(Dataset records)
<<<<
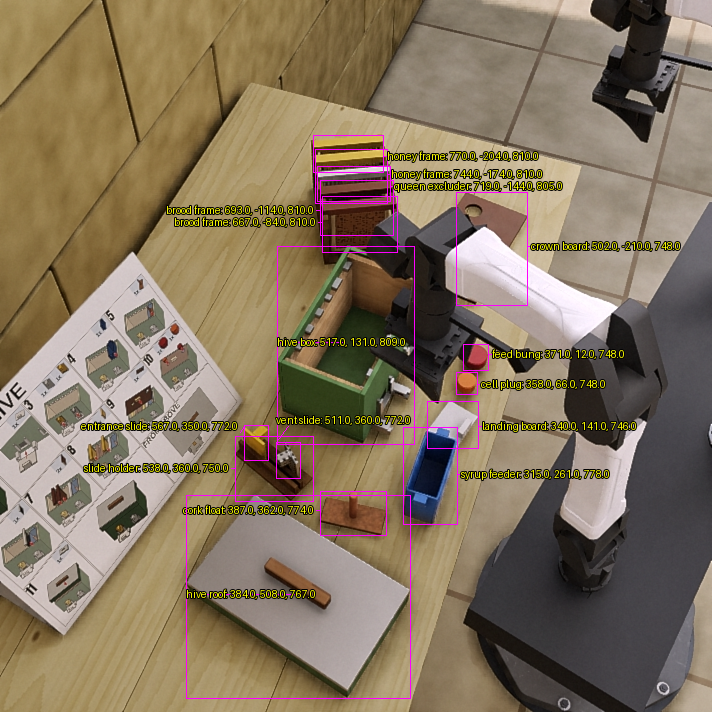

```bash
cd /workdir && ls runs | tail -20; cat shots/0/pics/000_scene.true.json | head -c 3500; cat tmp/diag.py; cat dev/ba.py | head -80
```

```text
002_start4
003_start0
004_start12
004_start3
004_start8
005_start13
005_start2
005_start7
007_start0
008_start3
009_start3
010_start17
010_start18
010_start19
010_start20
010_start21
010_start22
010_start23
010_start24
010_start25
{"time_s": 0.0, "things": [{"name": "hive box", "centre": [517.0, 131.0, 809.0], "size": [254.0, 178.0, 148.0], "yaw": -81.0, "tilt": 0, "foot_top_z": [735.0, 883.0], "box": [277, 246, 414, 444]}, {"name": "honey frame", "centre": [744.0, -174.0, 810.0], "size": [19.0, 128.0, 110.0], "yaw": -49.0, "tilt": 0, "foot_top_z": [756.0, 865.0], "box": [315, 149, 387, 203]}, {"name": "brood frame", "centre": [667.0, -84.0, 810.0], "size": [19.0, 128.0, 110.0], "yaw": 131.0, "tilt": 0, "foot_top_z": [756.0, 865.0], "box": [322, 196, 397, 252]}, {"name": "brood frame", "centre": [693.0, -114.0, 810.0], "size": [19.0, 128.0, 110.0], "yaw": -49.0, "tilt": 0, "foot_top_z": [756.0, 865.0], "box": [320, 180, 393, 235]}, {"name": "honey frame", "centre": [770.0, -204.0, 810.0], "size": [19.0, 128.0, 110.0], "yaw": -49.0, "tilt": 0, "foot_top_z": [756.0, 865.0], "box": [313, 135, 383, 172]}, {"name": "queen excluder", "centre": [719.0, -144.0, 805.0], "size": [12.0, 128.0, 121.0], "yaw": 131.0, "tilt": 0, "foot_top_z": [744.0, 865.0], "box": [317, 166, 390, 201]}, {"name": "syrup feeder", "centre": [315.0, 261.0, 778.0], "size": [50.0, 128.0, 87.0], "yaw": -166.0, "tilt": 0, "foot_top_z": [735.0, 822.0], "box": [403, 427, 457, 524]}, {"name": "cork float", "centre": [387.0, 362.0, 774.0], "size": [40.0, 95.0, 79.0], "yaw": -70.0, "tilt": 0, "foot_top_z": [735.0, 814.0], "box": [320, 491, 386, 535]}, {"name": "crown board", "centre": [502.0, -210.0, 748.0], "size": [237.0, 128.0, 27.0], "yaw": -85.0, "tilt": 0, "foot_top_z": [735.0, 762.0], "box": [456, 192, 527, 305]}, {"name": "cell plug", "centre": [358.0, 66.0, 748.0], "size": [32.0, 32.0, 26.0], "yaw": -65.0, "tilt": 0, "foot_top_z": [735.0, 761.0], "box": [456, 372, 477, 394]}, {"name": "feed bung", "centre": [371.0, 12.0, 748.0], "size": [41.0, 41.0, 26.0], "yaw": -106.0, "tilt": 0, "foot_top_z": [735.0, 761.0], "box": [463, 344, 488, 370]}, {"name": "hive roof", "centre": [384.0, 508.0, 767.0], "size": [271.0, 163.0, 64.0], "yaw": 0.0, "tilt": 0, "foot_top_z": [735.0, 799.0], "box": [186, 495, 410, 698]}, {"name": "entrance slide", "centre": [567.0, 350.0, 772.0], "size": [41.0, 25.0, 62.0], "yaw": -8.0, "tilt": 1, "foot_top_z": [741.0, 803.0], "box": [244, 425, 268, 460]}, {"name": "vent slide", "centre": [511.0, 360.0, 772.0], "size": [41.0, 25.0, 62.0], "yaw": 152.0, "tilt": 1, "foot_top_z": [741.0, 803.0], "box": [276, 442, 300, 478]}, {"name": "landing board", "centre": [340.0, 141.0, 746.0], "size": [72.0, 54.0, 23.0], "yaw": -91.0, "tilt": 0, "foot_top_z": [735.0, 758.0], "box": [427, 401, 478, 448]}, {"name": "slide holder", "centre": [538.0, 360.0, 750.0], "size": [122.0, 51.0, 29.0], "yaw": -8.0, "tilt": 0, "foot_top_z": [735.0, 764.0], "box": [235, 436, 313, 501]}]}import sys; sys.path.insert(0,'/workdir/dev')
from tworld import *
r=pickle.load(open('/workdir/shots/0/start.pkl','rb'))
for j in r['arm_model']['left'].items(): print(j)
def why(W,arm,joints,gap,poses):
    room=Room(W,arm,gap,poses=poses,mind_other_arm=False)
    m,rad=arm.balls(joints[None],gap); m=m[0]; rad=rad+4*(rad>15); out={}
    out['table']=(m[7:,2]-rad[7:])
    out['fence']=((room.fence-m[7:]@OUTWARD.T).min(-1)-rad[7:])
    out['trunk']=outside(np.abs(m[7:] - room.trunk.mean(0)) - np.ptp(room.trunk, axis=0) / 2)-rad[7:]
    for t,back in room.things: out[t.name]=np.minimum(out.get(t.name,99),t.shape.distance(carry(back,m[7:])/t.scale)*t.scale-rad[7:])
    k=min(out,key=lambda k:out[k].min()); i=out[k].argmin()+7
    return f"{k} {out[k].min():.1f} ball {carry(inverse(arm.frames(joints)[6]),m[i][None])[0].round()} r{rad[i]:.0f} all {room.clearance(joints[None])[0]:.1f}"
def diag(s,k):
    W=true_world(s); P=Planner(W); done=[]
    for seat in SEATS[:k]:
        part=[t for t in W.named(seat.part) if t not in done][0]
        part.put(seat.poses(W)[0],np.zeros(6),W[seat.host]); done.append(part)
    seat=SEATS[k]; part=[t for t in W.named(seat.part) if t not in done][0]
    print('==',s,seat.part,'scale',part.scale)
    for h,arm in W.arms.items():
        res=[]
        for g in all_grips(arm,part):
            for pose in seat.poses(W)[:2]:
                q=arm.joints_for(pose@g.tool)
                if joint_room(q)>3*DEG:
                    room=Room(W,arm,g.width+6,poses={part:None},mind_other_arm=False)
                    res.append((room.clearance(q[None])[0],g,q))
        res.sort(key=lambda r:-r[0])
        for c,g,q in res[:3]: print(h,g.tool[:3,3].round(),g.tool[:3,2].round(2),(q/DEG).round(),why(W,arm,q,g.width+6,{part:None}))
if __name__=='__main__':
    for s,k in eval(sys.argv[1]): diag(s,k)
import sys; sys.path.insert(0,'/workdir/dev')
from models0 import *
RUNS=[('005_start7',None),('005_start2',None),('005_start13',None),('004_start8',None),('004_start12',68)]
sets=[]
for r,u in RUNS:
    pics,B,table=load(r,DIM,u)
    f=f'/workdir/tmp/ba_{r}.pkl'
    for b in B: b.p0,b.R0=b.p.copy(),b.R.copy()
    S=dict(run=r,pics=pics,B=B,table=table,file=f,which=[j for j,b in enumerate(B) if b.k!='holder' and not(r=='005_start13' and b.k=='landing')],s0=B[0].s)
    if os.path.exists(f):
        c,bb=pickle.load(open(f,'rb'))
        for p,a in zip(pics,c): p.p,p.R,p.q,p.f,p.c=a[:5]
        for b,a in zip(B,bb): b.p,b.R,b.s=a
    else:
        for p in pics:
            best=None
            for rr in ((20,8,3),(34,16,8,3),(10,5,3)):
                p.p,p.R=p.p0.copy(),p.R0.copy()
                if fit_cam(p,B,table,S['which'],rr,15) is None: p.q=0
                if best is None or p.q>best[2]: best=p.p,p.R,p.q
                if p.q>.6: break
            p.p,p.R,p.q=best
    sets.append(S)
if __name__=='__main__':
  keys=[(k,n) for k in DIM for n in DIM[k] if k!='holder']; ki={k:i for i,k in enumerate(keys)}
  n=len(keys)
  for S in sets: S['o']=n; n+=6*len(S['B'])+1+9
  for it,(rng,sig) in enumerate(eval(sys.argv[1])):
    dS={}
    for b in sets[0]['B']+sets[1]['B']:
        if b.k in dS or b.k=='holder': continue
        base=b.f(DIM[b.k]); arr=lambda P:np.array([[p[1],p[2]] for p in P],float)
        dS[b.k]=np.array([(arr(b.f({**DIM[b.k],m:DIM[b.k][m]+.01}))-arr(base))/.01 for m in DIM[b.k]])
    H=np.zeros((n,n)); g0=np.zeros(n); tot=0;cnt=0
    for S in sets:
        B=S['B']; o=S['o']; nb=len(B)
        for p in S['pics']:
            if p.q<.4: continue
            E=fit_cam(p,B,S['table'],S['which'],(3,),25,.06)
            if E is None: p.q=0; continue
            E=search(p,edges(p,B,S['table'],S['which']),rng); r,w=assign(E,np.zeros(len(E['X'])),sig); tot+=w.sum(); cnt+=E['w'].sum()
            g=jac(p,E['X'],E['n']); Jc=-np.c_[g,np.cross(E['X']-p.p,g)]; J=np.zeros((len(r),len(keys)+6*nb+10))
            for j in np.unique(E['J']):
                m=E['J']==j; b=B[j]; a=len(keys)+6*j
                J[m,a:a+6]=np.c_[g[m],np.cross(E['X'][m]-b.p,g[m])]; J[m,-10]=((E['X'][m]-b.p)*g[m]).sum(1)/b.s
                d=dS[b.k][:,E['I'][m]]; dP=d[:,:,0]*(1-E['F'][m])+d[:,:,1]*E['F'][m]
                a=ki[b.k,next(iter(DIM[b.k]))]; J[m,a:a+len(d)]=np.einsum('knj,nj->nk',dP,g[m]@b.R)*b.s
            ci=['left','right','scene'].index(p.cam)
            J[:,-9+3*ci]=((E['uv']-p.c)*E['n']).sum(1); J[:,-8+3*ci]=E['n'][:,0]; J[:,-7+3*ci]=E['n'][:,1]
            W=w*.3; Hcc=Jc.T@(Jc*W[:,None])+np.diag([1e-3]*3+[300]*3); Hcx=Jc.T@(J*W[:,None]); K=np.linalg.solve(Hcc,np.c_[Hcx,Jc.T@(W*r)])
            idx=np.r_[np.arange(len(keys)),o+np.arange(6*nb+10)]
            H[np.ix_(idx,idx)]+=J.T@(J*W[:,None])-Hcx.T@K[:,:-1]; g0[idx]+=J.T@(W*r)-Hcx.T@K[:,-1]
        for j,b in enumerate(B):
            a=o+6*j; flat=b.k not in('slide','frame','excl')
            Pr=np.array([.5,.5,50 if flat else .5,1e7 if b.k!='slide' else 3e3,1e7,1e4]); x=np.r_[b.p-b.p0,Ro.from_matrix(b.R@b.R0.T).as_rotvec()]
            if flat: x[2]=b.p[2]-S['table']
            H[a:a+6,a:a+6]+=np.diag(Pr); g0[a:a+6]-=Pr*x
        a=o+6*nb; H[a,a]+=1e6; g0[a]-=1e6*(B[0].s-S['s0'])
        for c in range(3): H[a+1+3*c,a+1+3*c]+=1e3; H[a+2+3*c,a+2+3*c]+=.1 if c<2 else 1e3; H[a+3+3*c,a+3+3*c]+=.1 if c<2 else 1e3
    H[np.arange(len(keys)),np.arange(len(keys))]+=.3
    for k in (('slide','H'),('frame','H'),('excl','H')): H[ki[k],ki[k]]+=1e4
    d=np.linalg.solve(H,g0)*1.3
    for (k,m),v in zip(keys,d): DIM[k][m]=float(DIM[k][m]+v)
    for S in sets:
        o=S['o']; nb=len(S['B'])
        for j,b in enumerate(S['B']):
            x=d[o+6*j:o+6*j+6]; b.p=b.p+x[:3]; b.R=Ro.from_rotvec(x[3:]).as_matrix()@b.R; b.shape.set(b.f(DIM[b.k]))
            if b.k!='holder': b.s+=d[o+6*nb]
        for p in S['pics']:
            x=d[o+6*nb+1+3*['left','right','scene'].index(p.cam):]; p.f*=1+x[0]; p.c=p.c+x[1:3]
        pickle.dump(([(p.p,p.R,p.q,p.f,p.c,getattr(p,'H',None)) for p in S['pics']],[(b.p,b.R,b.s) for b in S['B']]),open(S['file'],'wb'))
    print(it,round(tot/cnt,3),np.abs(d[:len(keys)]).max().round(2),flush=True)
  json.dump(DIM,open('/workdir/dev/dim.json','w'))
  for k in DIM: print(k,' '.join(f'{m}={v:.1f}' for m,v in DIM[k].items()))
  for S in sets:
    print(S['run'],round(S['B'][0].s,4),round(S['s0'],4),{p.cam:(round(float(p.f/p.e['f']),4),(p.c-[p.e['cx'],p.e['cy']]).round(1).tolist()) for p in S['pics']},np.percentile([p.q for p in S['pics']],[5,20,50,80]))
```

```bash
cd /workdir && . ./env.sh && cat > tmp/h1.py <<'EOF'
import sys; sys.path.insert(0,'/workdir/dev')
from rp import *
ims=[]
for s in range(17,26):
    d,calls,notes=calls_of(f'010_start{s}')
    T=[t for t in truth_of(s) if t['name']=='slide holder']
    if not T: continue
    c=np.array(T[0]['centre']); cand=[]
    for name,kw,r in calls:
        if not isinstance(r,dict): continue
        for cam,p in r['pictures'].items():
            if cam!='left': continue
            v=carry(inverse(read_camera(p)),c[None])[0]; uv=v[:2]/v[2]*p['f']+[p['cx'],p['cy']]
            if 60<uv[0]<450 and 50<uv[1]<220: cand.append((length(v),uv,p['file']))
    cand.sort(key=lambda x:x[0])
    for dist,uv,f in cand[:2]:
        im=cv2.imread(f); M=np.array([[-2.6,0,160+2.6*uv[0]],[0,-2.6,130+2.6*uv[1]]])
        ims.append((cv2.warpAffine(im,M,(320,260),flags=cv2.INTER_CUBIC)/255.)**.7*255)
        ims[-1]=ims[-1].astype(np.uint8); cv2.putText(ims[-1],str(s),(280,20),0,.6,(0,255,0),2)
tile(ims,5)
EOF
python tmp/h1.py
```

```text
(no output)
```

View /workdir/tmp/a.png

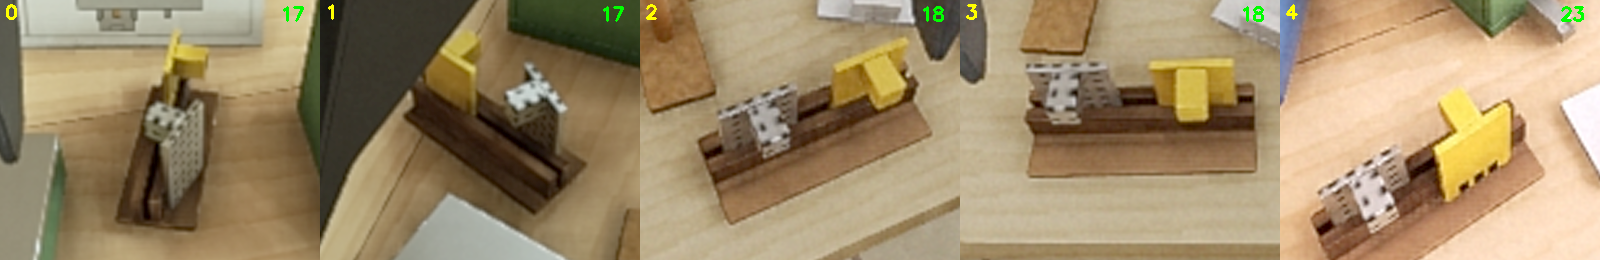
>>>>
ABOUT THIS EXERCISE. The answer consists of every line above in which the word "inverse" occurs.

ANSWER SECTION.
    return f"{k} {out[k].min():.1f} ball {carry(inverse(arm.frames(joints)[6]),m[i][None])[0].round()} r{rad[i]:.0f} all {room.clearance(joints[None])[0]:.1f}"
            v=carry(inverse(read_camera(p)),c[None])[0]; uv=v[:2]/v[2]*p['f']+[p['cx'],p['cy']]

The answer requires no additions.